Covariance Eigenanalysis for Direction Finding with Analytic Ray-Traced Steering Vectors
DOI:
https://doi.org/10.31224/6848Keywords:
direction-of-arrival estimation, covariance eigenanalysis, ray-traced steering vectors, atmospheric propagation modelingAbstract
In our setup of multiple phased array antennas, the goal was to replicate current techniques for object location. For this, we incorporated Multiple Signal Classification, a subspace direction of arrival estimator for multiple narrowband sources impinging on our phased arrays. This method relies on an eigendecomposition of the sample spatial covariance matrix and the resulting partition of the complex space into orthogonal signal and noise subspaces. Candidate directions are evaluated by their energy in the noise subspace, and direction of arrival hypotheses are taken from peaks in the reciprocal of this noise-subspace energy, often referred to as the pseudospectrum.
In our implementation, the steering vector is generated by an analytic ray tracer rather than by a conventional ideal plane-wave model. For each scan direction, the ray tracer computes the complex field at each array element by integrating refractive optical path length and attenuation along the propagation path to each sensor, with optional instrument phase and gain terms.

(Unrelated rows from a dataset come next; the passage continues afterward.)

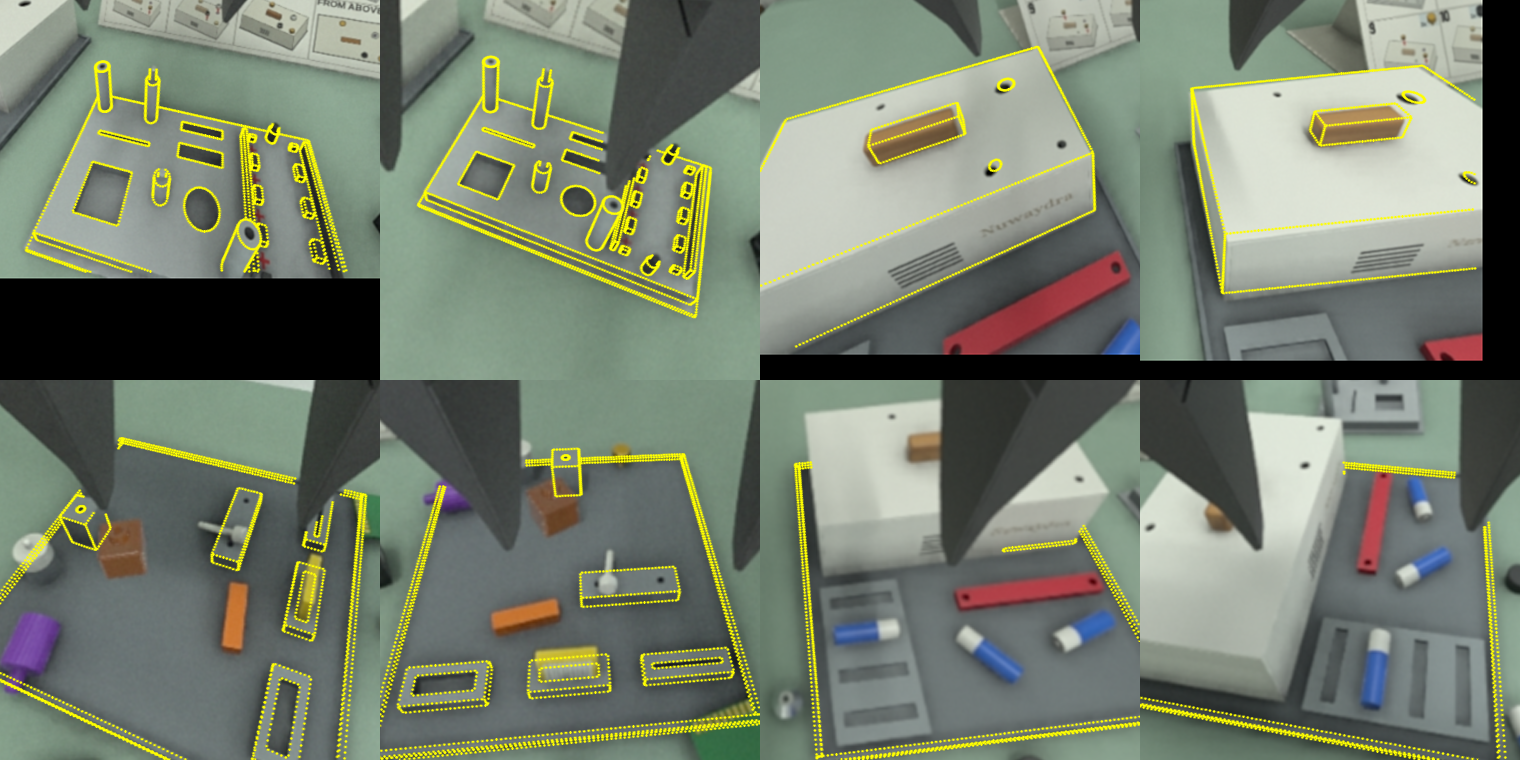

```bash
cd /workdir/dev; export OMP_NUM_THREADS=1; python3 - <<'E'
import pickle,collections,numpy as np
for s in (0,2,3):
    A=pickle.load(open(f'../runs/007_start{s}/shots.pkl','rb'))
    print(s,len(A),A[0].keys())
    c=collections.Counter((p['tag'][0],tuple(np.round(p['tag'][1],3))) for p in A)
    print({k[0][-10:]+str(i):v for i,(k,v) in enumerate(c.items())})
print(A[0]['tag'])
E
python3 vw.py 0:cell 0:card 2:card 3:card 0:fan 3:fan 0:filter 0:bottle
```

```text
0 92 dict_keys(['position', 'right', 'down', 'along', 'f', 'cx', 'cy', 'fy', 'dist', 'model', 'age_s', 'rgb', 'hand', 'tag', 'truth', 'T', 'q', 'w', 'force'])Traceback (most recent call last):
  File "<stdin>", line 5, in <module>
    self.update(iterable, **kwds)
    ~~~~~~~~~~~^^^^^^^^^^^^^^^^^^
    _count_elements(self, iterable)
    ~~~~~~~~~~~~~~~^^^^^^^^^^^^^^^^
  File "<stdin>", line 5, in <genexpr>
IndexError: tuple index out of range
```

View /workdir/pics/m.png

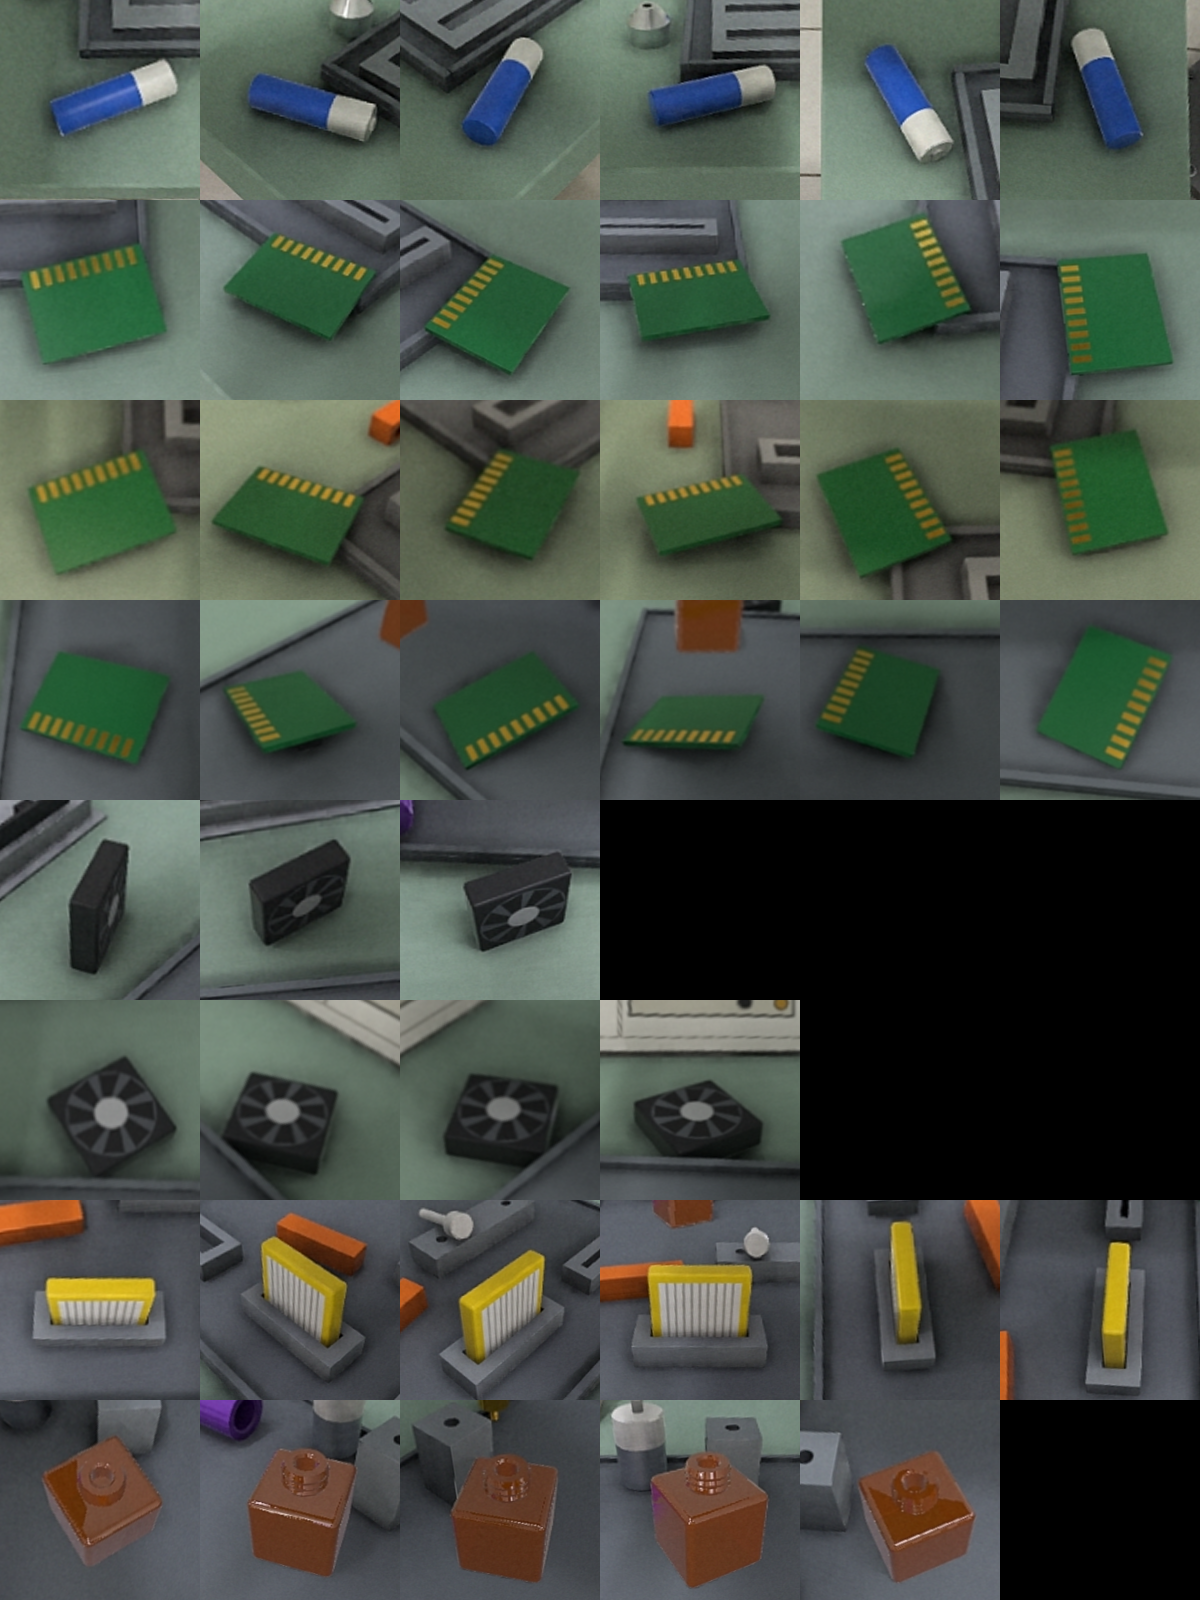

The Multiple Signal Classification algorithm is then applied as usual, but the mismatch between the assumed and actual steering vector due to refraction and loss is shifted from an unmodeled error term into the forward model used inside the noise-subspace energy calculation.
This combination provides several operational advantages. Multiple Signal Classification preserves super-resolution angular discrimination by exploiting covariance eigenstructure rather than relying on steering limited by beamwidth. Ray tracing reduces deterministic bias by ensuring the steering vector includes atmospheric refraction and absorption, preventing these effects from being absorbed into leakage between the signal and noise subspaces. The result is a direction of arrival estimator that remains mathematically identical to standard Multiple Signal Classification, but produces bearings that are physically consistent under non-ideal propagation conditions, improving downstream fusion stability and track repeatability.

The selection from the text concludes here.